Analysten zufolge werden die Börsenturbulenzen der vergangenen Wochen zu einer Konsolidierung des Internet-Marktes führen. Übernahmen, vor allem kleinerer hochtechnologisierter Firmen stehen auf der Tagesordnung. Kaufinteressenten sind neben diversen Online-Riesen wie Yahoo oder AOL auch traditionelle Handelshäuser.

90 Prozent der börsenotierten Internet-Unternehmen mussten zuletzt schwere Rückschläge hinnehmen. America Online hat seit seinem letzten 52-Monats-Hoch 36 Prozent verloren, eBay 42 Prozent und Yahoo sogar 50 Prozent. Wirklich drastisch war der Absturz aber für viele kleinere Online-Unternehmen, die jetzt zu einem echten Leckerbissen werden.

"Die Konsolidierung ist eine vorprogrammierte Entwicklung am Internet-Sektor", sagt Jordan Rohan, Internet-Analyst bei Wit Capital. "Große Unternehmen werden kleinere schlucken. Vor allem auch traditionelle Handelsfirmen, die bis dato nicht so aktiv im Internet waren, werden sich für Online-Händler interessieren, von denen sie das nötige technische Wissen und Internet-Know-how bekommen können."

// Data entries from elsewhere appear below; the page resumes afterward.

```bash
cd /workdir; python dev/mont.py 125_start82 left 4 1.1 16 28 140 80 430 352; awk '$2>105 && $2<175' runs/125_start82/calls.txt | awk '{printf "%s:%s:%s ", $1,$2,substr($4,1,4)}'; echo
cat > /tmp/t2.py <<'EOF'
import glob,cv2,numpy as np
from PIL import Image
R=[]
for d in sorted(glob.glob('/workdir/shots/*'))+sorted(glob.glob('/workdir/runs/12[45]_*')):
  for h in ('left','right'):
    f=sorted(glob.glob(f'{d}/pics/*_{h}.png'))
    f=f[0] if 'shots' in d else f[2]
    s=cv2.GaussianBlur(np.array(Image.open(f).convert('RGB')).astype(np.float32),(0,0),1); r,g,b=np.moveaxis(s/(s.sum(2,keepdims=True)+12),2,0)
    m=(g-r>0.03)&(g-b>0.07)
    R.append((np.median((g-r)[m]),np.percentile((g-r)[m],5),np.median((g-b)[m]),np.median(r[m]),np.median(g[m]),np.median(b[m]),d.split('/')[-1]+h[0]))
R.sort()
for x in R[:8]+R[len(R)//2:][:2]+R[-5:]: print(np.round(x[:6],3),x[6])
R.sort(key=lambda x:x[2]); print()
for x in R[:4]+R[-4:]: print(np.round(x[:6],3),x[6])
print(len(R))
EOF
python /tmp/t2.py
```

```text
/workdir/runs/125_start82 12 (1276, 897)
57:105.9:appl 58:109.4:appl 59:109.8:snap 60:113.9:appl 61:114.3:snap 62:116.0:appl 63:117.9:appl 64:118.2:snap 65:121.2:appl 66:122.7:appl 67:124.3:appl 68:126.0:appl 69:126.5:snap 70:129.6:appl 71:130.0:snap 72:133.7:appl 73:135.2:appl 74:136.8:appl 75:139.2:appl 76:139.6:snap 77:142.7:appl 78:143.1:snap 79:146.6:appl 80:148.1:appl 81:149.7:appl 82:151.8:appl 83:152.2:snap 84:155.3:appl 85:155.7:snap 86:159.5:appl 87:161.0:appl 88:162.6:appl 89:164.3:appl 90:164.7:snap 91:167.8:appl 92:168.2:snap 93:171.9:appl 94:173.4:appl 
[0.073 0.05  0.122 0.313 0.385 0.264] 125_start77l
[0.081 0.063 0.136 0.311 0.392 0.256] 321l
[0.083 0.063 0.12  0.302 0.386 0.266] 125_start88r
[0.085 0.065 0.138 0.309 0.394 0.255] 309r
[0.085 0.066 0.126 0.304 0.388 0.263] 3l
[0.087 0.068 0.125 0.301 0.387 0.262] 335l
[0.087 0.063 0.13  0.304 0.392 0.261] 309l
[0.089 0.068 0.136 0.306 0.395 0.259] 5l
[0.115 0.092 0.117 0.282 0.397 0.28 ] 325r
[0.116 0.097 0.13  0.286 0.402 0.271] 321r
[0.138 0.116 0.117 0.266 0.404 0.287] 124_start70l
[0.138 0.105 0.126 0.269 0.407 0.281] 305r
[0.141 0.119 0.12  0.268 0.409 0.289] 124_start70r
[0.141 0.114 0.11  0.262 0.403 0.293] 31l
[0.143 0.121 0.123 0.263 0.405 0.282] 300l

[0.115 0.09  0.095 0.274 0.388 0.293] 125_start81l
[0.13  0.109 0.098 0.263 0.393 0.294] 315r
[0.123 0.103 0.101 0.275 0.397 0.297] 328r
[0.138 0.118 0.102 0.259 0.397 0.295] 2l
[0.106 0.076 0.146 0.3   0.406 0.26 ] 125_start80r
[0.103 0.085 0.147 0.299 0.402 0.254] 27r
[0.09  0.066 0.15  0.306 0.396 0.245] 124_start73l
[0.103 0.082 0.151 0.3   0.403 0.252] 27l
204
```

Besonders im Online-Retailing schmälert der scharfe Wettbewerb die Gewinnspannen zunehmend, verdient werden kann nur mehr über die Masse. "Der Druck auf die Gewinnmargen führt sicherlich zu Fusionen und Übernahmen", erläutert auch Merger-&-Acquisition-Expertin Alexandra Reed Lajoux.

"Vor allem kleine Unternehmen, deren Börsenkurse unter den letzten Turbulenzen sehr gelitten haben, sollten jetzt zu einem angemessenen Preis verkaufen. Ich fürchte allerdings, dass die CEOs dieser Unternehmen das noch nicht wollen und erst weitere Verluste werden einstecken müssen, bevor sie erkennen, dass sie nicht zu Traumpreisen übernommen werden können."

Neben Internet-Händlern zählen auch Online-Broker zu den begehrtesten Kaufobjekten. Bei der Übernahme von Online-Unternehmen wird es vor allem auf technische Infrastruktur, spezielles Internet-Wissen und den Kundenstock ankommen. Die Marke, die in den meisten Fällen noch relativ jung ist, wird da weniger zählen.

Yahoo hat schon angekündigt, weitere Übernahmen durchzuführen. "Wir sitzen derzeit auf einer Milliarde USD Cash", sagt Yahoo-CEO Timothy Koogle. "In erster Linie sind wir an kleineren Unternehmen mit einer starken Technologie interessiert."

Schon in den vergangenen Jahren hat Yahoo hauptsächlich kleinere Deals abgewickelt - mit einigen Aufsehen erregenden Ausnahmen wie der Übernahme von Broadcast.com und Geocities.

"Das Yahoo-Management hat schon mehrmals bewiesen, dass es auch bereit ist, in Märkte zu investieren, in denen eine Marktführerschaft kaum mehr möglich ist. Insofern würde es mich nicht wundern, wenn Yahoo noch immer an einer eBay-Übernahme interessiert wäre", sagt Wit-Capital-Analyst Rohan.